The Boards of Directors of Ford Motor (NYSE: F) and General Motors Company (NYSE: GM) have declared quarterly stock dividends, as the U.S. auto industry continues its slow financial recovery because of increasing auto sales.
With new vehicle sales on pace in 2012 to total more than 14 million – the highest since pre-Great Recession 2007- Ford Motor will pay a fourth-quarter dividend of $0.05 per share on the company’s outstanding Class B held by the Ford family – about 60 members – as well as common stock, which is languishing. The Ford dividend, payable on 3 December 2012, is for the same amount that was paid in each of the first three quarters of 2012, the first time a dividend was paid at Ford since December of 2006. More than 3.8 billion Ford shares are now outstanding because the Number Two U.S. automaker issued more shares of common during the Great Recession diluting common shares by at least 11%.
The move comes as Ford shares are trading just above $10 a share, down from a 52 week high of $13.05. On an annualized basis, this represents a return of 2%, which makes Ford look like a relative bargain in a market awash in Federal Reserve printed dollars and, as a result, record low interest rates for speculators and borrowers (See Ford Motor Q2 Profit Plummets $1.4 Billion as Europe, South American and Asia Continue to Hurt Earnings and Shareholders and Ford Family and Other Shareholders to Receive Dividends)
General Motors will also pay a quarterly dividend of $0.59375 per share on 3 December on its Series B mandatory convertible junior preferred stock that is held by the U.S. Treasury, which still owns 32% of the reorganized automaker. The total amount of the dividend is $59.4 million. GM shareholders of common stock have received no dividend since GM returned to public trading in 2010 after a taxpayer-funded bankruptcy reorganization that saved millions of jobs across the entire U.S. auto industry and its associated suppliers.
GM’s 2012 Q2 income was $1.5 billion, or $0.90 per share of common on revenue $37.6 billion. The disappointing results compared to Q2 2011 where GM’s net income attributable to common stockholders was $2.5 billion, or $1.54 per fully diluted share. GM said the decrease was due almost entirely to the strengthening of the U.S. dollar versus other major currencies. Earnings before interest and tax (EBIT) adjusted was $2.1 billion, compared with $3.0 billion in the second quarter of 2011. (See GM Q2 Profits Drop to $1.5 Billion from $2.5 Billion as Its European Losses Grow. Revenue and Cash on Hand also Decreased and GM Europe President, Opel Head Karl Stracke Ousted over Losses and GM Posts Record $9.1 Billion Profit in 2011 – $7.6 Billion on Common )

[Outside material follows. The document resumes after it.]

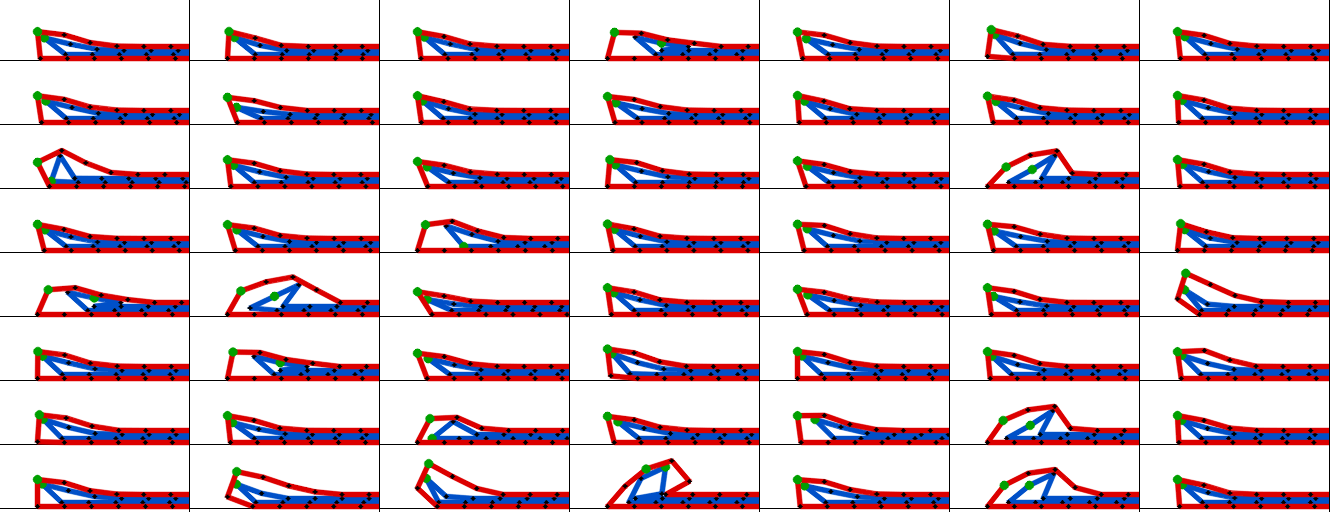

GM common stock is selling for about $24, well down from the $33 price of GM’s 2010 initial public offering in November of 2010. Small investors subsequently bid up GM to $39 a share before reality of the company’s ongoing challenges took hold. In order for taxpayers to recoup their investment, GM stock would have to trade above $50 a share in a market strong enough for the government to sell its large stake.